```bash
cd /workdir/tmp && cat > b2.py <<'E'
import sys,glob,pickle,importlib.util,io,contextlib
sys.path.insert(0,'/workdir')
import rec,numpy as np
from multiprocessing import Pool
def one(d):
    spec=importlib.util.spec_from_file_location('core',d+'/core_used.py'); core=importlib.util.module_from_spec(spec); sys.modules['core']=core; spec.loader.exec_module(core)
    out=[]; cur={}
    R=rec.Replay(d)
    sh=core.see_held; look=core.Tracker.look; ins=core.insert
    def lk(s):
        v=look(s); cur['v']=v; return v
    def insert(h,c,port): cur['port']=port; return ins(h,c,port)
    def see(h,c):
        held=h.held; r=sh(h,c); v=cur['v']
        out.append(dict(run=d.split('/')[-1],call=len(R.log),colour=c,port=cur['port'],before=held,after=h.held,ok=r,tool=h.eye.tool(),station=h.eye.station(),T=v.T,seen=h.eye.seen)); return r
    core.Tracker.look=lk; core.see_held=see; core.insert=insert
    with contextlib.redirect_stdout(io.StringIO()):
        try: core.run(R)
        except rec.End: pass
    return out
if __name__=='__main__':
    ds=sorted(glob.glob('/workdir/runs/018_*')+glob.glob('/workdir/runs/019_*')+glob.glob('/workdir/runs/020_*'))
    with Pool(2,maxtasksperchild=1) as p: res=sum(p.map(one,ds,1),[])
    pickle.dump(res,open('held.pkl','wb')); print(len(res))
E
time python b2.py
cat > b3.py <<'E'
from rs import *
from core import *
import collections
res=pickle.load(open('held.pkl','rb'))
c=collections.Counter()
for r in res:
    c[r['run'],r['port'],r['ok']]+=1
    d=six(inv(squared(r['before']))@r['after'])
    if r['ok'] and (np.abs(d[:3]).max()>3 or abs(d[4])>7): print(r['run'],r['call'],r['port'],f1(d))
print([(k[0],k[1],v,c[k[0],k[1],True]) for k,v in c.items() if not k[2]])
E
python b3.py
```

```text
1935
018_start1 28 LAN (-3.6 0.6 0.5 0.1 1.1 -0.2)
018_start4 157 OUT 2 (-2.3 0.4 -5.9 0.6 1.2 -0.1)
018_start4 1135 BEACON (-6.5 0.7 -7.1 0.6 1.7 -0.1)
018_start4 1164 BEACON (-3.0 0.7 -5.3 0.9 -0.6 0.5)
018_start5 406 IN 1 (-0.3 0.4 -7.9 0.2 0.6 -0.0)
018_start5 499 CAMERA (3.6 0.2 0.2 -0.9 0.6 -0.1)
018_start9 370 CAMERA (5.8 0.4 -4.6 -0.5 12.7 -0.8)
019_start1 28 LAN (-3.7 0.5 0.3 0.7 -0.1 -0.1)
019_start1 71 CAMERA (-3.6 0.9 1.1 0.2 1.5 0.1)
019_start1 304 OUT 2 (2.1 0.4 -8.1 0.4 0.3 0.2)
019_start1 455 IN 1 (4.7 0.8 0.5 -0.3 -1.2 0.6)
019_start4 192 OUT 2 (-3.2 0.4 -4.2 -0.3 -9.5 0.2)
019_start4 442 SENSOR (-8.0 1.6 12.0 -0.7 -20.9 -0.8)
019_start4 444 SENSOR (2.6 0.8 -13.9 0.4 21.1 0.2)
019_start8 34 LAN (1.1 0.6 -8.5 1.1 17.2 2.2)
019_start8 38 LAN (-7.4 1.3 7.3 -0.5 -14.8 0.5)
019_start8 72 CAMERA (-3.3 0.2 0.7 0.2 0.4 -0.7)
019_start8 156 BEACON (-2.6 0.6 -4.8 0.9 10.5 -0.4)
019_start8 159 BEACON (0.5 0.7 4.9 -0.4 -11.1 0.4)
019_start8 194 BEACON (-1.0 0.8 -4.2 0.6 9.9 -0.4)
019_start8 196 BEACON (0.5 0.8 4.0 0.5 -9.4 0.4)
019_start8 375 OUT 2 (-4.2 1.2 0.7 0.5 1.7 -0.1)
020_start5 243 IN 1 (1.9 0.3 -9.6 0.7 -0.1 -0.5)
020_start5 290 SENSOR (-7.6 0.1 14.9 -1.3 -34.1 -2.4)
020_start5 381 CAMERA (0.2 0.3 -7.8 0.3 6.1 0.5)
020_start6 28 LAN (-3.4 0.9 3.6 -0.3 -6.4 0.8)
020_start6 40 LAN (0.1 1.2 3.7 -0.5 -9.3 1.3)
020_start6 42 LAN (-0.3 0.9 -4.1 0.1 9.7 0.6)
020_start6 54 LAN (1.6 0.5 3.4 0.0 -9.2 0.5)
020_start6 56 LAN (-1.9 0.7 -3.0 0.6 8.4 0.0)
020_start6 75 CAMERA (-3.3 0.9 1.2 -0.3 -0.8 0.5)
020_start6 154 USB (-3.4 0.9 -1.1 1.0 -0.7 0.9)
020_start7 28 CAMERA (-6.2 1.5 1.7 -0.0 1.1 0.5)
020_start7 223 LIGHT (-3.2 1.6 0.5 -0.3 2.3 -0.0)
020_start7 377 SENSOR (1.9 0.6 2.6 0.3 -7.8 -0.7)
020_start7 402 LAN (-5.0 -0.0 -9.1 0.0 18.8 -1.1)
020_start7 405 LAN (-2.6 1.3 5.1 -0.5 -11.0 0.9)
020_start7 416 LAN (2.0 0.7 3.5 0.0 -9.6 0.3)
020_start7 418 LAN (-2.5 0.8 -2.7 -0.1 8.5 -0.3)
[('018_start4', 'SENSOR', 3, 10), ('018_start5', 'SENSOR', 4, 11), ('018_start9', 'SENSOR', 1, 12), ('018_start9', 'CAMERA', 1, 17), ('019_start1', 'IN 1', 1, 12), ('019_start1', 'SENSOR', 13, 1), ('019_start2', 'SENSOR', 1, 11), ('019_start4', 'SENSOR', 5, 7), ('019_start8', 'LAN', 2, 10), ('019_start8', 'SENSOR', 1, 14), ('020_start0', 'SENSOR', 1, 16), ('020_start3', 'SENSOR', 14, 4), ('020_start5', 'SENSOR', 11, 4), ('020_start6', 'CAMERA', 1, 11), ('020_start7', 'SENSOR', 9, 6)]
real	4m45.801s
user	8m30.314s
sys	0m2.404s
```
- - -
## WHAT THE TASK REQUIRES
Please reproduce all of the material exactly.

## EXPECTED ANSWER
```bash
cd /workdir/tmp && cat > b2.py <<'E'
import sys,glob,pickle,importlib.util,io,contextlib
sys.path.insert(0,'/workdir')
import rec,numpy as np
from multiprocessing import Pool
def one(d):
    spec=importlib.util.spec_from_file_location('core',d+'/core_used.py'); core=importlib.util.module_from_spec(spec); sys.modules['core']=core; spec.loader.exec_module(core)
    out=[]; cur={}
    R=rec.Replay(d)
    sh=core.see_held; look=core.Tracker.look; ins=core.insert
    def lk(s):
        v=look(s); cur['v']=v; return v
    def insert(h,c,port): cur['port']=port; return ins(h,c,port)
    def see(h,c):
        held=h.held; r=sh(h,c); v=cur['v']
        out.append(dict(run=d.split('/')[-1],call=len(R.log),colour=c,port=cur['port'],before=held,after=h.held,ok=r,tool=h.eye.tool(),station=h.eye.station(),T=v.T,seen=h.eye.seen)); return r
    core.Tracker.look=lk; core.see_held=see; core.insert=insert
    with contextlib.redirect_stdout(io.StringIO()):
        try: core.run(R)
        except rec.End: pass
    return out
if __name__=='__main__':
    ds=sorted(glob.glob('/workdir/runs/018_*')+glob.glob('/workdir/runs/019_*')+glob.glob('/workdir/runs/020_*'))
    with Pool(2,maxtasksperchild=1) as p: res=sum(p.map(one,ds,1),[])
    pickle.dump(res,open('held.pkl','wb')); print(len(res))
E
time python b2.py
cat > b3.py <<'E'
from rs import *
from core import *
import collections
res=pickle.load(open('held.pkl','rb'))
c=collections.Counter()
for r in res:
    c[r['run'],r['port'],r['ok']]+=1
    d=six(inv(squared(r['before']))@r['after'])
    if r['ok'] and (np.abs(d[:3]).max()>3 or abs(d[4])>7): print(r['run'],r['call'],r['port'],f1(d))
print([(k[0],k[1],v,c[k[0],k[1],True]) for k,v in c.items() if not k[2]])
E
python b3.py
```

```text
1935
018_start1 28 LAN (-3.6 0.6 0.5 0.1 1.1 -0.2)
018_start4 157 OUT 2 (-2.3 0.4 -5.9 0.6 1.2 -0.1)
018_start4 1135 BEACON (-6.5 0.7 -7.1 0.6 1.7 -0.1)
018_start4 1164 BEACON (-3.0 0.7 -5.3 0.9 -0.6 0.5)
018_start5 406 IN 1 (-0.3 0.4 -7.9 0.2 0.6 -0.0)
018_start5 499 CAMERA (3.6 0.2 0.2 -0.9 0.6 -0.1)
018_start9 370 CAMERA (5.8 0.4 -4.6 -0.5 12.7 -0.8)
019_start1 28 LAN (-3.7 0.5 0.3 0.7 -0.1 -0.1)
019_start1 71 CAMERA (-3.6 0.9 1.1 0.2 1.5 0.1)
019_start1 304 OUT 2 (2.1 0.4 -8.1 0.4 0.3 0.2)
019_start1 455 IN 1 (4.7 0.8 0.5 -0.3 -1.2 0.6)
019_start4 192 OUT 2 (-3.2 0.4 -4.2 -0.3 -9.5 0.2)
019_start4 442 SENSOR (-8.0 1.6 12.0 -0.7 -20.9 -0.8)
019_start4 444 SENSOR (2.6 0.8 -13.9 0.4 21.1 0.2)
019_start8 34 LAN (1.1 0.6 -8.5 1.1 17.2 2.2)
019_start8 38 LAN (-7.4 1.3 7.3 -0.5 -14.8 0.5)
019_start8 72 CAMERA (-3.3 0.2 0.7 0.2 0.4 -0.7)
019_start8 156 BEACON (-2.6 0.6 -4.8 0.9 10.5 -0.4)
019_start8 159 BEACON (0.5 0.7 4.9 -0.4 -11.1 0.4)
019_start8 194 BEACON (-1.0 0.8 -4.2 0.6 9.9 -0.4)
019_start8 196 BEACON (0.5 0.8 4.0 0.5 -9.4 0.4)
019_start8 375 OUT 2 (-4.2 1.2 0.7 0.5 1.7 -0.1)
020_start5 243 IN 1 (1.9 0.3 -9.6 0.7 -0.1 -0.5)
020_start5 290 SENSOR (-7.6 0.1 14.9 -1.3 -34.1 -2.4)
020_start5 381 CAMERA (0.2 0.3 -7.8 0.3 6.1 0.5)
020_start6 28 LAN (-3.4 0.9 3.6 -0.3 -6.4 0.8)
020_start6 40 LAN (0.1 1.2 3.7 -0.5 -9.3 1.3)
020_start6 42 LAN (-0.3 0.9 -4.1 0.1 9.7 0.6)
020_start6 54 LAN (1.6 0.5 3.4 0.0 -9.2 0.5)
020_start6 56 LAN (-1.9 0.7 -3.0 0.6 8.4 0.0)
020_start6 75 CAMERA (-3.3 0.9 1.2 -0.3 -0.8 0.5)
020_start6 154 USB (-3.4 0.9 -1.1 1.0 -0.7 0.9)
020_start7 28 CAMERA (-6.2 1.5 1.7 -0.0 1.1 0.5)
020_start7 223 LIGHT (-3.2 1.6 0.5 -0.3 2.3 -0.0)
020_start7 377 SENSOR (1.9 0.6 2.6 0.3 -7.8 -0.7)
020_start7 402 LAN (-5.0 -0.0 -9.1 0.0 18.8 -1.1)
020_start7 405 LAN (-2.6 1.3 5.1 -0.5 -11.0 0.9)
020_start7 416 LAN (2.0 0.7 3.5 0.0 -9.6 0.3)
020_start7 418 LAN (-2.5 0.8 -2.7 -0.1 8.5 -0.3)
[('018_start4', 'SENSOR', 3, 10), ('018_start5', 'SENSOR', 4, 11), ('018_start9', 'SENSOR', 1, 12), ('018_start9', 'CAMERA', 1, 17), ('019_start1', 'IN 1', 1, 12), ('019_start1', 'SENSOR', 13, 1), ('019_start2', 'SENSOR', 1, 11), ('019_start4', 'SENSOR', 5, 7), ('019_start8', 'LAN', 2, 10), ('019_start8', 'SENSOR', 1, 14), ('020_start0', 'SENSOR', 1, 16), ('020_start3', 'SENSOR', 14, 4), ('020_start5', 'SENSOR', 11, 4), ('020_start6', 'CAMERA', 1, 11), ('020_start7', 'SENSOR', 9, 6)]
real	4m45.801s
user	8m30.314s
sys	0m2.404s
```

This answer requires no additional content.